A small amount of American astronomer Clyde Tombaugh’s ashes were on board the probe, which culminated its 3 billion mile journey by zipping past Pluto at 31,000 mph.
The New Horizons team gathered at Johns Hopkins University’s Applied Physics Laboratory in Laurel, Md., was waiting Tuesday night for signals that all had gone well. Finally, 13 hours after the actual flyby, the scientists received word from the spacecraft: Triumph.
Confirmation of mission success — photographs taken and information collected — came after a day of both jubilation and tension for the New Horizons team. The craft had already beamed back the best-ever images of Pluto and its big moon Charon.
As scientists and the nation turned their eyes to outer space, Tombaugh’s boyhood home remembered its hero.
About 160 miles northwest of Wichita is Burdett, a farm town with a population of 300, including cats and dogs (according to its website).
On Monday, roughly 60 residents and guests gathered at the town’s senior center to celebrate Tombaugh, who explored new frontiers but stayed close to his roots.
Lee Musil, a retired farmer and stockman who has lived 35 years in Burdett, said Tombaugh would travel back to the town once a year. He attended high school reunions. He went to services at the Methodist church. He helped on his family’s farm during harvest.

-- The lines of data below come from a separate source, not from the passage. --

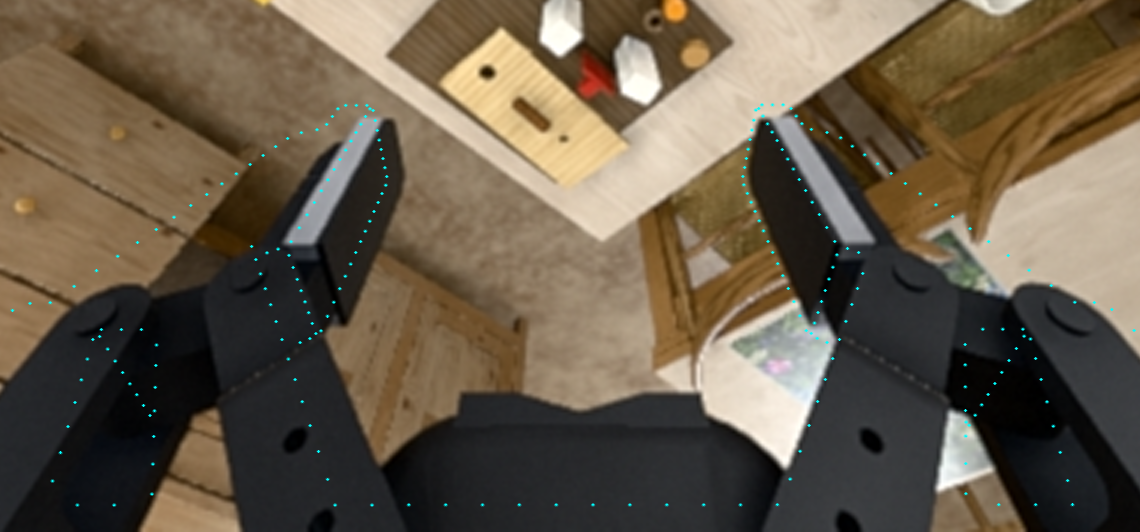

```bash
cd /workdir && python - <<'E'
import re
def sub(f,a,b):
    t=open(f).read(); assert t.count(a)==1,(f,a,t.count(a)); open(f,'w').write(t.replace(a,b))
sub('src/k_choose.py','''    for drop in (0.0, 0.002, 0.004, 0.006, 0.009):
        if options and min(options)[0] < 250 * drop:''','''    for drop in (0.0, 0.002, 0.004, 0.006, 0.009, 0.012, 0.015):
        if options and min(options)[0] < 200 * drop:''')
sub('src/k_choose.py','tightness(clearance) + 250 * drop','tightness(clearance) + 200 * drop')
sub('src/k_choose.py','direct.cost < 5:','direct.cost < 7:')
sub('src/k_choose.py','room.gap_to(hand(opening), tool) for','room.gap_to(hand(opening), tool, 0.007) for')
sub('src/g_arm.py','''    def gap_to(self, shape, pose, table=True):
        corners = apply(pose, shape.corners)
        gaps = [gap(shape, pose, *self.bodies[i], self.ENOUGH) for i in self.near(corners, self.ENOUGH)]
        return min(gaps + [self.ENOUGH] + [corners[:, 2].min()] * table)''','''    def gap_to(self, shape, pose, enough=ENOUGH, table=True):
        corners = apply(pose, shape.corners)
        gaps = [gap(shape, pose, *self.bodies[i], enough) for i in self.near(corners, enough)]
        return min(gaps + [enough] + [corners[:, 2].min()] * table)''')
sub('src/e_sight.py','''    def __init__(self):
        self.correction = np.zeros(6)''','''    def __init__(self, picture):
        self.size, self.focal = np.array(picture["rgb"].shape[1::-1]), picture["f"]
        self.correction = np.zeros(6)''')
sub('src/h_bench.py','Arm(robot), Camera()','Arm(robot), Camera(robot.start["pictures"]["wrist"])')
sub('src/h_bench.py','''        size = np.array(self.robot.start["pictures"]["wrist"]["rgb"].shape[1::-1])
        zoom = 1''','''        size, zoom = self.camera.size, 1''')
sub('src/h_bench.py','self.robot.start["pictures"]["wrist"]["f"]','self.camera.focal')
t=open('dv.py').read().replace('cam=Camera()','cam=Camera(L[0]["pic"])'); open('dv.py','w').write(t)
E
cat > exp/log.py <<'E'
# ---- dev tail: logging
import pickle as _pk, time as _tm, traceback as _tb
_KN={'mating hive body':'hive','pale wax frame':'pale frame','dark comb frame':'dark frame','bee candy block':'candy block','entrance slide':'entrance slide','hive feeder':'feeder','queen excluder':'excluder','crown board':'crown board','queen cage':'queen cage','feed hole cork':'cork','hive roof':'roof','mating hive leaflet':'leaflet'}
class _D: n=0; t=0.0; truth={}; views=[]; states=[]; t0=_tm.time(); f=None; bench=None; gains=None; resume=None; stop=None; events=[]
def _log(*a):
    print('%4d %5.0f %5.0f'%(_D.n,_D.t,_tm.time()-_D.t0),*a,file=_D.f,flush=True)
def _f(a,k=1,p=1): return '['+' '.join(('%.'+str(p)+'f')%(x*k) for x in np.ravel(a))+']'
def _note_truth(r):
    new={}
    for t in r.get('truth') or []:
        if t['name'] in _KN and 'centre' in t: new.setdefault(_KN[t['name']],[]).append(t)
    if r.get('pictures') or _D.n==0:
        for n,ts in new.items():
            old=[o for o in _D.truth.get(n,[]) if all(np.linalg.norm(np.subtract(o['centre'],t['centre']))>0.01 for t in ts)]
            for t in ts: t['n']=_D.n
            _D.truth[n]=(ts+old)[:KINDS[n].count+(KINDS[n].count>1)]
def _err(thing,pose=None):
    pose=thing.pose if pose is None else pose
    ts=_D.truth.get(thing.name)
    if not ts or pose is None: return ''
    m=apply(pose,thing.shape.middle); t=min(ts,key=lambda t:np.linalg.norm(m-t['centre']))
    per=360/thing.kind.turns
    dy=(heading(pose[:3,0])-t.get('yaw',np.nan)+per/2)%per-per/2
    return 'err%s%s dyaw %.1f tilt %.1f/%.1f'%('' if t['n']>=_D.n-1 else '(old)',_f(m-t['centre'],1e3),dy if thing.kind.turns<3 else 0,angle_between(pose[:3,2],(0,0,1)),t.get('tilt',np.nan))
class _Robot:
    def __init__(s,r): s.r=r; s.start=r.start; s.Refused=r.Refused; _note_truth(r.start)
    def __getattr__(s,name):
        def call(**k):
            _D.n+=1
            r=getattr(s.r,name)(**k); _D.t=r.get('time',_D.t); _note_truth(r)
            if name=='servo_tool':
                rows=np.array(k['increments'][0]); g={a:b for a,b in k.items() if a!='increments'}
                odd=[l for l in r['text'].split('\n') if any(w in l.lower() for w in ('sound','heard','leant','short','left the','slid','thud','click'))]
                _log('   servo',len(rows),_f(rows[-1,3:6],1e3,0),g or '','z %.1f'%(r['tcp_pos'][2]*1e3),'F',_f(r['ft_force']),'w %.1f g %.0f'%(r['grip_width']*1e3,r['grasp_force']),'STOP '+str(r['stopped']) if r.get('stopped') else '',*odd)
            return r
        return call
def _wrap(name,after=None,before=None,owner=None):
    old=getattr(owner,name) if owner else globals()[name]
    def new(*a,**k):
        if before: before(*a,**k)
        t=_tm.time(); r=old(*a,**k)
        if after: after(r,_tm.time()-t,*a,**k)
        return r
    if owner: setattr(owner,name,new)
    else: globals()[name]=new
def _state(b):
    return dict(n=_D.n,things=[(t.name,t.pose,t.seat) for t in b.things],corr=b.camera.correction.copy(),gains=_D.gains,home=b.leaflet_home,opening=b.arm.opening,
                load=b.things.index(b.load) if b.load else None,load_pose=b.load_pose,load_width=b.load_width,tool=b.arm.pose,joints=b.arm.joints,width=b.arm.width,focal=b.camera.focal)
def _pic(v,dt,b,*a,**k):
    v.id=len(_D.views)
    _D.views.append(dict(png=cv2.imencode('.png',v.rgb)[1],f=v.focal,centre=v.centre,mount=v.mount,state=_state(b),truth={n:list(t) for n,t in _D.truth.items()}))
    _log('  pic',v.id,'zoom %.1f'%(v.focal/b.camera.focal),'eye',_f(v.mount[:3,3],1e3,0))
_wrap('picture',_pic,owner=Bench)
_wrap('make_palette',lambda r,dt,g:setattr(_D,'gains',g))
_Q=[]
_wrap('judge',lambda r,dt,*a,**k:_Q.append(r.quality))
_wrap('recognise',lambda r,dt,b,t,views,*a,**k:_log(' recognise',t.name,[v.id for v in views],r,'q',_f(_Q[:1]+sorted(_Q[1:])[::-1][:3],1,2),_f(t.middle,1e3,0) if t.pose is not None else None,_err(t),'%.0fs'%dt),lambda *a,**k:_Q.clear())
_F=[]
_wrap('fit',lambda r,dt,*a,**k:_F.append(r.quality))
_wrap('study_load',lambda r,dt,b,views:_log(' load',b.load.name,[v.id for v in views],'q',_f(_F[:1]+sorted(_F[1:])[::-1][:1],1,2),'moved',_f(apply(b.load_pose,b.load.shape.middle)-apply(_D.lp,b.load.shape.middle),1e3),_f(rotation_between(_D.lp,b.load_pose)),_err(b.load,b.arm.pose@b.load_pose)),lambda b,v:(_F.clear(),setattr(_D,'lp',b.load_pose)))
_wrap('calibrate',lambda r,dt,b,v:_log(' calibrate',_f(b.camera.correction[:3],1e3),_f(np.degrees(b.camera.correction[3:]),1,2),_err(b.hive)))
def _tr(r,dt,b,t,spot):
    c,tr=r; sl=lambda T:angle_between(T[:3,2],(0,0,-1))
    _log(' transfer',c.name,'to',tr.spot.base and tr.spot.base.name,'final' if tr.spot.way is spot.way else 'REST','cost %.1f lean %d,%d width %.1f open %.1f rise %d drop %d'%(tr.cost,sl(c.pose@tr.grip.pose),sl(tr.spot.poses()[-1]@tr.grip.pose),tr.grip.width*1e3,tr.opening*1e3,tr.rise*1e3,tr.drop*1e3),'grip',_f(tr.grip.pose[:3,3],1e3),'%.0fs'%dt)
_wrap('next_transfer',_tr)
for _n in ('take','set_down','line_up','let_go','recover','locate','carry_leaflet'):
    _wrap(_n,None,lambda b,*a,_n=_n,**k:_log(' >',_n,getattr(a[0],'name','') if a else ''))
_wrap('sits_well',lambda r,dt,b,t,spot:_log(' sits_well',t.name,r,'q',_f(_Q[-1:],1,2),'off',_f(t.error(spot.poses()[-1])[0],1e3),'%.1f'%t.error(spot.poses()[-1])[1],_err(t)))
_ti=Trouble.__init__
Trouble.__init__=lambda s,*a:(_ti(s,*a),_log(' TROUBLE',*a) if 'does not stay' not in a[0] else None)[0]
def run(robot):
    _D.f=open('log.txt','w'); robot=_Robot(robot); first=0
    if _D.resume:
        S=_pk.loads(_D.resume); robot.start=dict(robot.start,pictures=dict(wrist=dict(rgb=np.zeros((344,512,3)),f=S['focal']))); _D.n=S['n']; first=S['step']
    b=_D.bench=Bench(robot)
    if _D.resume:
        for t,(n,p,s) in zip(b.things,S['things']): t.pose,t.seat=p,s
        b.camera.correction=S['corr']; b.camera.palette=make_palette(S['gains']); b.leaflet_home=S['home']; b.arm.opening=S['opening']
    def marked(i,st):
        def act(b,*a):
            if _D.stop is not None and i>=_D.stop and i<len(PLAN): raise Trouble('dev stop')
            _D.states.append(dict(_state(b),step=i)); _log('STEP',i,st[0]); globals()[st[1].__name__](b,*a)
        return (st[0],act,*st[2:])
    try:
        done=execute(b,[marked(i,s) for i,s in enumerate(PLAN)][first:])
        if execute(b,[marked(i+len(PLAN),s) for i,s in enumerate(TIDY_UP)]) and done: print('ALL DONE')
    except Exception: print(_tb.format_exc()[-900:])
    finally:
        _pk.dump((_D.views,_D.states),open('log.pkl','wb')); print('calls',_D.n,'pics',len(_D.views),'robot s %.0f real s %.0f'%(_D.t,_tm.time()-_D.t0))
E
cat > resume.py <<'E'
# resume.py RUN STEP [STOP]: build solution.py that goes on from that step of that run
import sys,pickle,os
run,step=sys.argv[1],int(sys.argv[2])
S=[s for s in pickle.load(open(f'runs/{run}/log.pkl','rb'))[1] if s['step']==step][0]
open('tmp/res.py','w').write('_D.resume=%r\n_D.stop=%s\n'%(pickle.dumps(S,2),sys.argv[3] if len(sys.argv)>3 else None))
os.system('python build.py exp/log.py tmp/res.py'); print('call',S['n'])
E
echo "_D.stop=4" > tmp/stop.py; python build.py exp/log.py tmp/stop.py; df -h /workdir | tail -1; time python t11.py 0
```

“He always maintained an attitude and mental state of a humble Kansas farm boy,” Musil said. “He was also one of the most intelligent people I’ve ever met.”
In 1982, during the dedication of a highway marker honoring the astronomer, Musil got the one-hour opportunity to interview Tombaugh.
“At the time, he was 76 and so keen-minded,” Musil said. “He was alert, spontaneous, very succinct and just right on target.”
Tombaugh’s nephew Glenn Tombaugh, pastor of Mount Vernon United Methodist Church in Wichita, was on hand, and so was Glenn’s sister, Ruth Martinez.
“His gift was not only finding the last planet,” Glenn Tombaugh said in an interview Tuesday. “It was his idea to look beyond the solar system, the Kuiper belt, to discover other heavenly bodies.”
As a memorial to Tombaugh, the town’s miniature golf course is getting a celestial-themed redesign: Each of the nine holes will be named after a planet. The ninth hole will be dedicated to Tombaugh and his discovery.
Tombaugh died in 1997 at age 90.
It was in 1930, when he was just 24, that Tombaugh became the only American to discover a planet.
He was working at the Lowell Observatory in Flagstaff, Ariz., when he discovered the planet by examining hundreds of thousands of tiny stars on photos of the sky taken with a telescope.
Although he did not yet have a college education, he did have persistence.
“There are 15 million stars in the sky as bright or brighter than Pluto,” Tombaugh told National Public Radio in 1995. “I had to pick one image out of the 15 million. That’s like looking for a needle in a haystack, and that’s what most people aren’t willing to do. It’s brutal.
“But I knew that if I didn’t do this job, they’d send me back home. And this is much better than pitching hay.”
Pluto was still a full-fledged planet when New Horizons rocketed away in 2006, but was demoted to dwarf status later that year.
Still, the pictures already gathered by New Horizons are “mind-boggling to put it mildly,” NASA administrator Charles Bolden said Tuesday. Pluto has proved to be bigger and redder than anyone imagined, he said, and the data may put the faraway world back in the primary planet lineup.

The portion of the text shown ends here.